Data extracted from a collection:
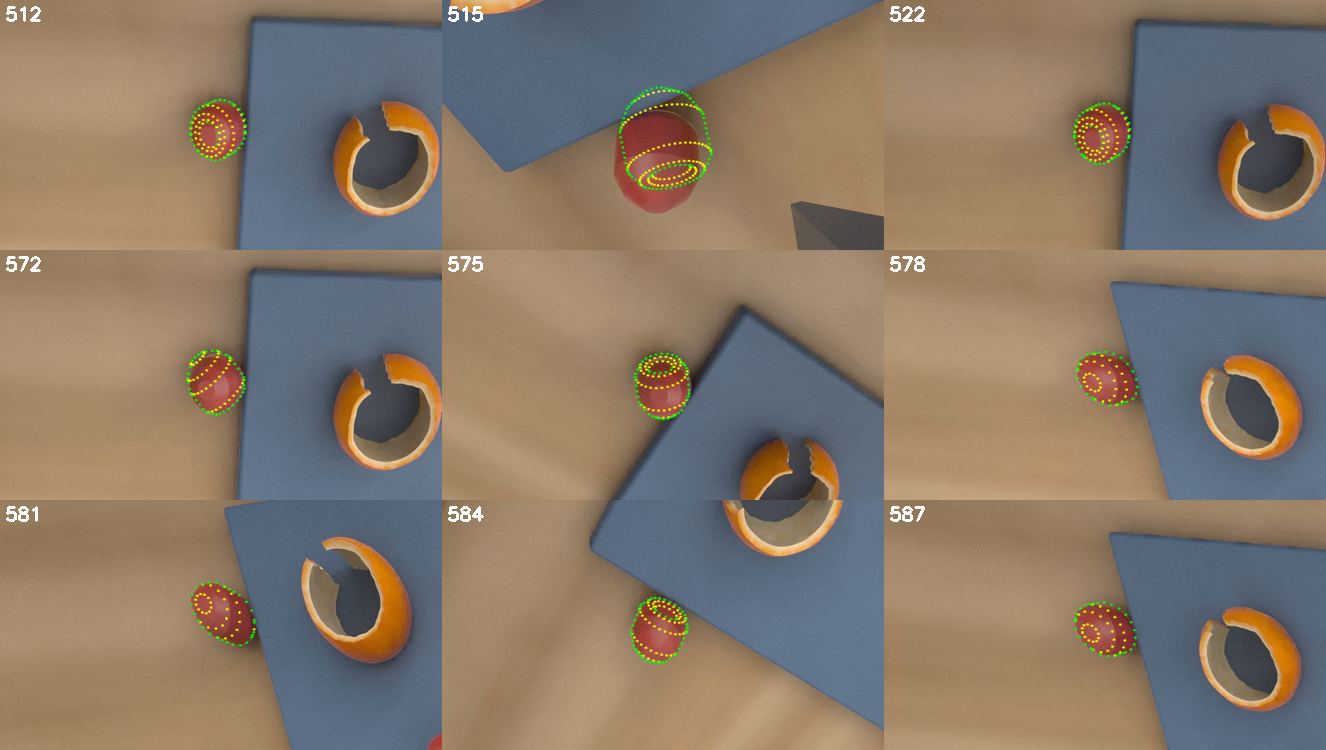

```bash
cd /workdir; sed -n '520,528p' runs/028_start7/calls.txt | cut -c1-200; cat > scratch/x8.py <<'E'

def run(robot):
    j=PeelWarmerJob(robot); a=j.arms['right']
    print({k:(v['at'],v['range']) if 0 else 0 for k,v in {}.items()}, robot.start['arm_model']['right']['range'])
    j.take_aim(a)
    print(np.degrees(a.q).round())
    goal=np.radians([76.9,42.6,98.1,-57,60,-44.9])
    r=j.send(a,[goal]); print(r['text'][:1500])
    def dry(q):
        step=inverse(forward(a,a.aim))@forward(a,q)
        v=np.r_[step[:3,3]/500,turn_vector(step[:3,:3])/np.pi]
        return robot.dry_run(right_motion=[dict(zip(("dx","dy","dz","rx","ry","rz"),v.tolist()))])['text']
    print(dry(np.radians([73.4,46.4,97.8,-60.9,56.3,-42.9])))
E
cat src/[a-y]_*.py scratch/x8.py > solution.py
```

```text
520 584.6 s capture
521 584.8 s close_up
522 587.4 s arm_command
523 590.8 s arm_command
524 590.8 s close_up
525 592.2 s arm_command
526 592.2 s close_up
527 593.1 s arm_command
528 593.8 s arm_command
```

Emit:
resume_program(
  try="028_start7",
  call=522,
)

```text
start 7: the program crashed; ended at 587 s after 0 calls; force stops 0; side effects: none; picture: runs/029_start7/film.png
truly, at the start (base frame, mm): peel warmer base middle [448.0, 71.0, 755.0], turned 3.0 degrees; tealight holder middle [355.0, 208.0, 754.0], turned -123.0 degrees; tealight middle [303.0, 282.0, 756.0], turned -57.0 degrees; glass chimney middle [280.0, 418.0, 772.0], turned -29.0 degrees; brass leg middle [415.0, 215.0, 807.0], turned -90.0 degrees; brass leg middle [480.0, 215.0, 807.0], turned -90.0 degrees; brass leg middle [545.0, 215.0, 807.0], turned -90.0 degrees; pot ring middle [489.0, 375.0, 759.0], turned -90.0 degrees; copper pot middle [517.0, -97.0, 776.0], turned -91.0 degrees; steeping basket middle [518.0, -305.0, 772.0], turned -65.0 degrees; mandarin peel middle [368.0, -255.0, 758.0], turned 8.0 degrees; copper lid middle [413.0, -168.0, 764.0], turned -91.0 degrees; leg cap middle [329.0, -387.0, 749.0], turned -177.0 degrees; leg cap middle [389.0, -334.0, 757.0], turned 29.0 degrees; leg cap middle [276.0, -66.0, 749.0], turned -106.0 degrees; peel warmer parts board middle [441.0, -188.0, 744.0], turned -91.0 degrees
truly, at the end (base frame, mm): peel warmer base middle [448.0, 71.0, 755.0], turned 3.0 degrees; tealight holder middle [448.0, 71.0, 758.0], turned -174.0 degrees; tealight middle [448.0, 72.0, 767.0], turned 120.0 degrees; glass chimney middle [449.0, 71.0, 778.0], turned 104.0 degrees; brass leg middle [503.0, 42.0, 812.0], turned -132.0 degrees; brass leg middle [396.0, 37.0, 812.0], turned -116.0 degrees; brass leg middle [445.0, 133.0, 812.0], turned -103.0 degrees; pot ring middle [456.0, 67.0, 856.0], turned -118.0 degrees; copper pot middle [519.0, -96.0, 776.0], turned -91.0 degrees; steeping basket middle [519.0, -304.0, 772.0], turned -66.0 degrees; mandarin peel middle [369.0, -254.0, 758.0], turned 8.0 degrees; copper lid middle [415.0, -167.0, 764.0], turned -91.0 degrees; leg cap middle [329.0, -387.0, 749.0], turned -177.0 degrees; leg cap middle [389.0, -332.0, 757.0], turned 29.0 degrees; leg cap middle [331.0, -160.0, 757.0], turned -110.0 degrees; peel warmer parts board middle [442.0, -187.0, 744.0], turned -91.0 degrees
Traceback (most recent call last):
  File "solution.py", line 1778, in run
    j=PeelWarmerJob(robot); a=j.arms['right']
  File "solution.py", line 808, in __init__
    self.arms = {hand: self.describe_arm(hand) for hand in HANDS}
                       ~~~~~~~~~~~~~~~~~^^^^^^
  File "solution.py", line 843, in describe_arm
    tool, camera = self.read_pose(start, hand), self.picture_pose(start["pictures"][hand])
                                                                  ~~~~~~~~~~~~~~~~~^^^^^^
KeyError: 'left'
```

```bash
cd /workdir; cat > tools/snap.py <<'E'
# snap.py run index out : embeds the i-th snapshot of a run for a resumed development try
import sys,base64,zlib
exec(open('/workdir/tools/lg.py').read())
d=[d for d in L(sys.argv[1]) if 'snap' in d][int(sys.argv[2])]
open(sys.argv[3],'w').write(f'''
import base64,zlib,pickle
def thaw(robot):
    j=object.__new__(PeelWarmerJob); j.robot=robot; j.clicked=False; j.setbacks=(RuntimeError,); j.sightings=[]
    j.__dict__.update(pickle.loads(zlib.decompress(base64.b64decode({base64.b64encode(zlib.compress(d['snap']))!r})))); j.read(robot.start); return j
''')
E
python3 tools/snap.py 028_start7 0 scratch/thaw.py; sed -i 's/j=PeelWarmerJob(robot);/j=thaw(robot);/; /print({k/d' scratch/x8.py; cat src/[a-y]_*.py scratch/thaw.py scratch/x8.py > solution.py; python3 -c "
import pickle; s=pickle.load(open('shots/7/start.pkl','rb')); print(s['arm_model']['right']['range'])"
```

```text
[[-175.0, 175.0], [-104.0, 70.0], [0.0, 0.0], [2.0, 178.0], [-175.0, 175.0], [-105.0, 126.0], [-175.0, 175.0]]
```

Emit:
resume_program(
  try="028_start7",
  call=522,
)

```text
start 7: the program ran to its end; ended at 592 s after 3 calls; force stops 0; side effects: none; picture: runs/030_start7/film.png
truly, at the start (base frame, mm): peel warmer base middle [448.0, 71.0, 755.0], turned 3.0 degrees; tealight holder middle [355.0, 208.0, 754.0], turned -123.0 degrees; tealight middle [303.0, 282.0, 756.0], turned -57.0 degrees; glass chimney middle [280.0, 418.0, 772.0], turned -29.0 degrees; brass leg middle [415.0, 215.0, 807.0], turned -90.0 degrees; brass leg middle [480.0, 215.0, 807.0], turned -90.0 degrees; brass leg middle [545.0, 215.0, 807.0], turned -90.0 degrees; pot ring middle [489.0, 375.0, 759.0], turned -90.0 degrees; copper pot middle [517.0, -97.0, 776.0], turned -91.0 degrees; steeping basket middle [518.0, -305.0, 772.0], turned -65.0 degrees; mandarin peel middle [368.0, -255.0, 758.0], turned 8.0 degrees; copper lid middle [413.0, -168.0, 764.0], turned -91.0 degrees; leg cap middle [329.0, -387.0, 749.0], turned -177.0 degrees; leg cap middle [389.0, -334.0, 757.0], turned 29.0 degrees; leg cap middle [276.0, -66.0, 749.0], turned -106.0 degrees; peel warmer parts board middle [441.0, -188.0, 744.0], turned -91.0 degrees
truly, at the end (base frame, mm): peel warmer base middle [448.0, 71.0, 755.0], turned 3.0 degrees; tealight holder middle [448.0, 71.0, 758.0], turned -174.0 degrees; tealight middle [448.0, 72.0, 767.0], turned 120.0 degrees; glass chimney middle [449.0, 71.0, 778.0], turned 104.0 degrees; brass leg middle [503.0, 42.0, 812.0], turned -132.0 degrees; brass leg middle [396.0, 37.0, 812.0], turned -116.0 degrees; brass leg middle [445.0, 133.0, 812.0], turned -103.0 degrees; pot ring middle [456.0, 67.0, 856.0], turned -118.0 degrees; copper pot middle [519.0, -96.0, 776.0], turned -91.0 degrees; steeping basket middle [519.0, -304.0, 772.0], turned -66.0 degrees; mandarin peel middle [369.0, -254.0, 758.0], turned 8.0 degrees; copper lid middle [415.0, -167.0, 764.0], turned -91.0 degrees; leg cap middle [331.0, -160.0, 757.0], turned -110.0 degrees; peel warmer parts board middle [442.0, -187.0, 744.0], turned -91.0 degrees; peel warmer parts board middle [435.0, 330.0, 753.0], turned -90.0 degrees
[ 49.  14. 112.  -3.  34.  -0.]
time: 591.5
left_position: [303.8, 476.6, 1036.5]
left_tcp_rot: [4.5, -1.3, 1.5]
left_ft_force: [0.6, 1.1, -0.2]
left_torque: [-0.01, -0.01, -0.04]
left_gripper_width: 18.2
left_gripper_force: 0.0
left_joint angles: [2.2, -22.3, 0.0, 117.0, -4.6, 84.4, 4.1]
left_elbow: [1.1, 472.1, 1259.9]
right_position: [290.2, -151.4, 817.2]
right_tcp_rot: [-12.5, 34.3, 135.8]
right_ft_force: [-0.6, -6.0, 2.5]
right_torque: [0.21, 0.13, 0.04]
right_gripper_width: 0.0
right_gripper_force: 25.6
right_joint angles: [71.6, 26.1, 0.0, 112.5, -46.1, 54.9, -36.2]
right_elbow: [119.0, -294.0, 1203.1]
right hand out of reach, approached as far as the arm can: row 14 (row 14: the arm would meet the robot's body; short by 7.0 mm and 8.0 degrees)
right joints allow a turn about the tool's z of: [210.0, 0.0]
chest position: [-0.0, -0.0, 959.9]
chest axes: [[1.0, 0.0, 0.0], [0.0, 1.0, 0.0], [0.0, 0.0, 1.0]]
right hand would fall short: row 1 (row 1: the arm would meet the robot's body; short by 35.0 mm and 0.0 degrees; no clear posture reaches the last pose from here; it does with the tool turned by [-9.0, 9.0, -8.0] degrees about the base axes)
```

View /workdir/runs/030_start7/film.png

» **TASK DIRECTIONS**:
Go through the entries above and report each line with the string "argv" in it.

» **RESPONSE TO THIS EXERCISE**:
d=[d for d in L(sys.argv[1]) if 'snap' in d][int(sys.argv[2])]
open(sys.argv[3],'w').write(f'''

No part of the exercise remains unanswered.